Cochrane's men attacked the outermost forts one by one, moving swiftly to overwhelm the defenders.  Their element of surprise and disciplined aggression allowed Marines to capture each of the small forts before the Spanish could organize a counterattack.  Once all the outer defenses fell, Cochrane’s forces moved on the central fortress, which surrendered after realizing resistance was futile.

The loss of Valdivia was a major loss to the Spanish government and helped pave the way for Chilean Independence, after which the forces in Chile moved northward to help secure Peruvian Independence.  Linking up with the army of Simon Bolivar as he moved southward from Columbia and Venezuela, Spain eventually would lose Peru, too.

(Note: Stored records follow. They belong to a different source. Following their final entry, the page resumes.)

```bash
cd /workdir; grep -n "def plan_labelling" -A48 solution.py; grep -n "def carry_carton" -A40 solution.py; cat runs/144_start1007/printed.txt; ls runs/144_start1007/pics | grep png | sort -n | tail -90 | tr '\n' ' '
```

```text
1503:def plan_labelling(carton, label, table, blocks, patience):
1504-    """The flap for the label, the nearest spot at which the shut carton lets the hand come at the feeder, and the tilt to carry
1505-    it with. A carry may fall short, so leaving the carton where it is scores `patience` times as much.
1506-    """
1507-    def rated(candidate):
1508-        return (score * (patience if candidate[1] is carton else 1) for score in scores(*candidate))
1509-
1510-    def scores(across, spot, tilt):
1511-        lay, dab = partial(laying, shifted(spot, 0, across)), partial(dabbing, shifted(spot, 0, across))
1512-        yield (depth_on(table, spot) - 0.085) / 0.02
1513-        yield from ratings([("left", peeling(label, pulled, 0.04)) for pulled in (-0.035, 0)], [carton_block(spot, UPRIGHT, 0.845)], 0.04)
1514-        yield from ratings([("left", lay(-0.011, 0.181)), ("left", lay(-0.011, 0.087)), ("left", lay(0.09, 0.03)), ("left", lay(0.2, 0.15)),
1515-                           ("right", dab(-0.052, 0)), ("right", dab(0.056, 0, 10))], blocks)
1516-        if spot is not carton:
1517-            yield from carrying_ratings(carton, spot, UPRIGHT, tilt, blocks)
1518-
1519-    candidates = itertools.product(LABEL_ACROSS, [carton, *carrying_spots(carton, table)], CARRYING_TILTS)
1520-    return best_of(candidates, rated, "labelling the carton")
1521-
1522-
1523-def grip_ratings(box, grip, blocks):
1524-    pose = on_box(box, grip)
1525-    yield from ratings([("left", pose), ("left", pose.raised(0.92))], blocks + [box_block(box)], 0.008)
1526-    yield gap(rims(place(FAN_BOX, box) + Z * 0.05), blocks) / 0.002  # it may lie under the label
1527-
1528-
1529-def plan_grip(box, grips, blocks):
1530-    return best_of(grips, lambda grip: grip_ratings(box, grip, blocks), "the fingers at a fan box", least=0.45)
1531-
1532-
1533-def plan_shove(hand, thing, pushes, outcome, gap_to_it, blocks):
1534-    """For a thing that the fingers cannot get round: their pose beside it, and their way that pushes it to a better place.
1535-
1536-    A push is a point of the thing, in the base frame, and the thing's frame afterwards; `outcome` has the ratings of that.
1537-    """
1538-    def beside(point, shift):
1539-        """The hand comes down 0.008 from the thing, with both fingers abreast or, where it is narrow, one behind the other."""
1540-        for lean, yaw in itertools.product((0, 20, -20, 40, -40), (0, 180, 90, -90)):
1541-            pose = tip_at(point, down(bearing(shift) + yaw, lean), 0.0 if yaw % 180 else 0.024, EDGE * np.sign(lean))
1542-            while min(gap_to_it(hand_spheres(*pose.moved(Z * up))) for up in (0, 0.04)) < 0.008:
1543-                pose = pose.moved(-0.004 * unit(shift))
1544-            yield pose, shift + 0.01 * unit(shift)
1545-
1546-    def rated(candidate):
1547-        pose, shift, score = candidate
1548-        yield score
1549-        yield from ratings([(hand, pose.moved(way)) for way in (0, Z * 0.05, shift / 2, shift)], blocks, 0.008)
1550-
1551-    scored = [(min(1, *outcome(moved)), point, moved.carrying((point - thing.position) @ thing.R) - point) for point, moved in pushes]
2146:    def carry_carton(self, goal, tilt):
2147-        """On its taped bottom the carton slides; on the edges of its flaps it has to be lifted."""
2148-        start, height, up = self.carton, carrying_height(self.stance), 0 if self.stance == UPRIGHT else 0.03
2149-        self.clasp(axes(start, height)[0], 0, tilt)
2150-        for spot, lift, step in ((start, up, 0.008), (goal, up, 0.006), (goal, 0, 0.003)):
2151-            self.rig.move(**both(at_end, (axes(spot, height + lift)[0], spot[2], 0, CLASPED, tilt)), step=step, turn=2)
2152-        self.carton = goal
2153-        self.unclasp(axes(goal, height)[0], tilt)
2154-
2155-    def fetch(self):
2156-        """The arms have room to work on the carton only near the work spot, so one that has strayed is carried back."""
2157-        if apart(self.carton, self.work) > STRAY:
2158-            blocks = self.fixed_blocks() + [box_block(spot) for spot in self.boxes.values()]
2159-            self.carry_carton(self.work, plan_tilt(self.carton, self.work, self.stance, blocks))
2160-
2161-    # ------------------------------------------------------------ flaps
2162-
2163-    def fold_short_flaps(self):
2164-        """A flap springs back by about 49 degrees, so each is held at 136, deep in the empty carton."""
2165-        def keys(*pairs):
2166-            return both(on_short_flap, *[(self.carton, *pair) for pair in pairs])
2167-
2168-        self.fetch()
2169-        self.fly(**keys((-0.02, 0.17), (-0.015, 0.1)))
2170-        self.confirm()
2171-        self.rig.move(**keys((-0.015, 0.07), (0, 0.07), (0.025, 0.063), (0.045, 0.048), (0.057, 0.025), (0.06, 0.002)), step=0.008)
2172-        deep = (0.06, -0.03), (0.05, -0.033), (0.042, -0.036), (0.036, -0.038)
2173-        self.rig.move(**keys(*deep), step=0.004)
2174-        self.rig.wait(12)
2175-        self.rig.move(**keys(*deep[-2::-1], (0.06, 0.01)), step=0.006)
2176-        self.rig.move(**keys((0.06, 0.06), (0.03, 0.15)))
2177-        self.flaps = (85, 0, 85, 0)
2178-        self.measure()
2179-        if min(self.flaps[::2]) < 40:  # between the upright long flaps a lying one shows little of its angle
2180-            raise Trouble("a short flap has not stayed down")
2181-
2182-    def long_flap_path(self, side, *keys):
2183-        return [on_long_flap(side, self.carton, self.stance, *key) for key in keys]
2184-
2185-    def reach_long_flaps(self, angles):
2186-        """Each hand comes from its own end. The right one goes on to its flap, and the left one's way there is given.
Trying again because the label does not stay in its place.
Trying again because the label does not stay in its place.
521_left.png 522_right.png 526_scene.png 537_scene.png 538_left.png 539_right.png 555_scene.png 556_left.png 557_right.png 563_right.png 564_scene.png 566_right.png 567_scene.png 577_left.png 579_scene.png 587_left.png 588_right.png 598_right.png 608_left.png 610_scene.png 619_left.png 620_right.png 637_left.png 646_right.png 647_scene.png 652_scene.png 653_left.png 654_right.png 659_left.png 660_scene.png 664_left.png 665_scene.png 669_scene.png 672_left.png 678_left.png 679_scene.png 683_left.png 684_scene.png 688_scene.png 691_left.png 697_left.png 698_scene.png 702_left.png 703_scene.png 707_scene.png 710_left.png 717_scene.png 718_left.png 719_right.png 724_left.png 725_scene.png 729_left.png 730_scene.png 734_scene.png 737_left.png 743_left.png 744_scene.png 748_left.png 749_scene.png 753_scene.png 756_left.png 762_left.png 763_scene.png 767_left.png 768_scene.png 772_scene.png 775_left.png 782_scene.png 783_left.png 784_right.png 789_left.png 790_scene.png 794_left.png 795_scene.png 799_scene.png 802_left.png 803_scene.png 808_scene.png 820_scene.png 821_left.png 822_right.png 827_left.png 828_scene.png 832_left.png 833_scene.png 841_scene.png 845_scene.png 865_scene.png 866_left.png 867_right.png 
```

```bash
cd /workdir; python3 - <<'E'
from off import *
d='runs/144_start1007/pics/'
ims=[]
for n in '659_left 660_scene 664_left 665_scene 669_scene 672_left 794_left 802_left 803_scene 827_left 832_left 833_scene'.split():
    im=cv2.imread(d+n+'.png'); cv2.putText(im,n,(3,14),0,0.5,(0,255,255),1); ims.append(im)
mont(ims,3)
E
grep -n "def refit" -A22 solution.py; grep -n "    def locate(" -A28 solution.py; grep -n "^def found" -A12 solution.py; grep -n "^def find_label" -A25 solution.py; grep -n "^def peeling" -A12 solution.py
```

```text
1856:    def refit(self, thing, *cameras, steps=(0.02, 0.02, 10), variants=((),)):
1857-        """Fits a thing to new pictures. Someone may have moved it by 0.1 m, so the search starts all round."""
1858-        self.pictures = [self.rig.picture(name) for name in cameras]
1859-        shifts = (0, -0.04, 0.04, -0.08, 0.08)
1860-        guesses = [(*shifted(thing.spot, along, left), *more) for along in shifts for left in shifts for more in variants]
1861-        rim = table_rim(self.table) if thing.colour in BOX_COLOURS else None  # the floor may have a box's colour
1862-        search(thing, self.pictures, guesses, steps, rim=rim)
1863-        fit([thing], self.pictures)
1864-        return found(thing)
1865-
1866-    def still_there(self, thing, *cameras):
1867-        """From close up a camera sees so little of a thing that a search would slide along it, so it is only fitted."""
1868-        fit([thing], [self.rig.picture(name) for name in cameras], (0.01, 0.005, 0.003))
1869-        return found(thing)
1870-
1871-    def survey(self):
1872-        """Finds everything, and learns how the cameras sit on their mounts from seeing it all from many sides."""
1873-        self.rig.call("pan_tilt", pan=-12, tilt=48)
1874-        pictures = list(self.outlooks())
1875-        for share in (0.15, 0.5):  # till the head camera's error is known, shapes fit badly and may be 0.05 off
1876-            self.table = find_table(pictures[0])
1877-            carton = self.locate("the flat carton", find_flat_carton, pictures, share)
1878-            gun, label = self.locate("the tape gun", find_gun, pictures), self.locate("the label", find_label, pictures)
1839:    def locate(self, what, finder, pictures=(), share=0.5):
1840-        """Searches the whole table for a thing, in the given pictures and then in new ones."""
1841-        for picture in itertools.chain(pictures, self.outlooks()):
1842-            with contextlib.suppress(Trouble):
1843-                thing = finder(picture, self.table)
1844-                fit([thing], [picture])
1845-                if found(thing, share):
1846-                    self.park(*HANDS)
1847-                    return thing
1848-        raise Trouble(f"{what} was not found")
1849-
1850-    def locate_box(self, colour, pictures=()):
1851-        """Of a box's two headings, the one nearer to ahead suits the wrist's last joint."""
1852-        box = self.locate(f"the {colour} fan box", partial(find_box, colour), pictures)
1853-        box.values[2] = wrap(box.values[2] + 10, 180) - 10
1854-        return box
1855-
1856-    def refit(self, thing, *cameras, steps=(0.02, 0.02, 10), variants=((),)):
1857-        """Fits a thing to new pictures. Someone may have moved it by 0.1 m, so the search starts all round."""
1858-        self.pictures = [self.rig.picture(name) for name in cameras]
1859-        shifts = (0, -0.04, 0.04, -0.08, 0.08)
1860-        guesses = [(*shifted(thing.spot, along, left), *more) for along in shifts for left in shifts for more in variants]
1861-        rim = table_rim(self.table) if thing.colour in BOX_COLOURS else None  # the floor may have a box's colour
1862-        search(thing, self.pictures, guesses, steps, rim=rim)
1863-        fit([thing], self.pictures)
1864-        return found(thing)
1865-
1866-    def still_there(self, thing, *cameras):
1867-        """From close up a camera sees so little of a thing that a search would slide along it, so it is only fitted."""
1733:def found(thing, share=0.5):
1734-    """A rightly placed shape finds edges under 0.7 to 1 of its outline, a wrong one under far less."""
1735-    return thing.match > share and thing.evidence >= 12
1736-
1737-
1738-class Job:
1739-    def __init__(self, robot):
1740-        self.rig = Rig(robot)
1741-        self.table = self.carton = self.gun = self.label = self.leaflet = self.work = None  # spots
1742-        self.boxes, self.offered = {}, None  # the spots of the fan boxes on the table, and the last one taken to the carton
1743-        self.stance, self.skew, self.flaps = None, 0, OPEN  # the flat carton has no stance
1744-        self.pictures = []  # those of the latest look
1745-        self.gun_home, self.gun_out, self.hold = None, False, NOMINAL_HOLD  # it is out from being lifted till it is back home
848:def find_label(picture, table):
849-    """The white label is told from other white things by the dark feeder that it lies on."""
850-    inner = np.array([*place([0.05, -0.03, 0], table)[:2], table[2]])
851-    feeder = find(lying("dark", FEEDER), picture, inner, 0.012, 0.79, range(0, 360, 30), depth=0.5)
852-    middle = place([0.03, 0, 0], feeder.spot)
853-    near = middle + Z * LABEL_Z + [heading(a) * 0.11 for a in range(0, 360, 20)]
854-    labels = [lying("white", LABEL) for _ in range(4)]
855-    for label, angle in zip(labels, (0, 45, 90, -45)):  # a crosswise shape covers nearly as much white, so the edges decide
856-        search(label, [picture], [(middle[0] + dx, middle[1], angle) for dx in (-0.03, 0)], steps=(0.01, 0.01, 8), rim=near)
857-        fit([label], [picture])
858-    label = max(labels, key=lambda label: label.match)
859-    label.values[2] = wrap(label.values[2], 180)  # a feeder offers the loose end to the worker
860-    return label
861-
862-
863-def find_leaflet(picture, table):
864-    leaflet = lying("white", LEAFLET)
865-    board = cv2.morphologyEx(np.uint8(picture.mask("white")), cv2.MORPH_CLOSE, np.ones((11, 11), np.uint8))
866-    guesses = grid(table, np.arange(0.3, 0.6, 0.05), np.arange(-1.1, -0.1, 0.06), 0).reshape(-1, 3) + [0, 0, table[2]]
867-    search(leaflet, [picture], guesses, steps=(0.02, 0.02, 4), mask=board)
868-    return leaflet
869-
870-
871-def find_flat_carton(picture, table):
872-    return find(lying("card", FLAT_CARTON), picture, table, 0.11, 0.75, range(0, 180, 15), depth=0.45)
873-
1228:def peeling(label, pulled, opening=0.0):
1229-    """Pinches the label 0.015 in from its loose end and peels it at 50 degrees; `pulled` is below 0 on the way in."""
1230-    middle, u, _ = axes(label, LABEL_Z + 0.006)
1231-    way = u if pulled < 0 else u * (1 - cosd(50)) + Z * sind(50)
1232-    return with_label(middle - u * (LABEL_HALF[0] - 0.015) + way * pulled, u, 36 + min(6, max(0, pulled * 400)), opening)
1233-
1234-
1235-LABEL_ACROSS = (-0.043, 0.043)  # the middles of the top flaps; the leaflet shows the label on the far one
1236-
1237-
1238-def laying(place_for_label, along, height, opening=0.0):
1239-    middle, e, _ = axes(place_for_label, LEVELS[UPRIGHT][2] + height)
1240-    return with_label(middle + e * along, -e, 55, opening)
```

Like dominoes falling one by one, the loss of the San Telmo led to the loss of the Valdivia, which led to the loss of Chile and later Peru.  With the loss of the silver mines of South America, Spain, once the most powerful nation in Europe, was no longer even a second-rate power.  Though it would take another 80 years for the United States to deliver the final blow, the Spanish Empire was over.

1 comment:

  1. My wife's sudden burst of creativity has now extended to AI. She's created a lot of really nice pictures with it, but there are certain things it won't do and certain things it ought not do. Computers are not actually intelligent. They do what is programmed into them but still aren't able to make creative leaps. I've been watching for years (since the first Terminator movie) waiting for the subtle signs that Skynet is rising; that someone has programmed their own prejudices and propaganda devices into the AI, Googles ill-fated Gemini AI release revealed the problem with trying to make AI "woke". In some ways the British and Spanish navies demonstrated what can go wrong with a system that is based on rigid obedience and top down authoritarian leadership. Captains like Lord Nelson and Cochrane were highly successful because they were able to think outside the rigid box of standard naval practice. AI's tools are similarly rigid. Insert pesky humans into the process, asking questions and making demands that don't mesh smoothly with an AI's programming and as you found out, they simply cut you off for violating "community standards" (or British naval standards for that matter.) That's why communist/socialist states eventually become virtually immobile and someone revolts and knocks down the entire ossified edifice. It also explains why Gemini AI, on misrendered code instruction, deleted white folks from history. The organic brains of humans have the capacity to take chaos and form it into organized and useful forms. The trick is knowing when to stop adding too many rigid rules or you wind up with Fascist Germany, The Soviet Union, Communist China and other such nations finally grew so rigid that a sudden wind threatens to take them down.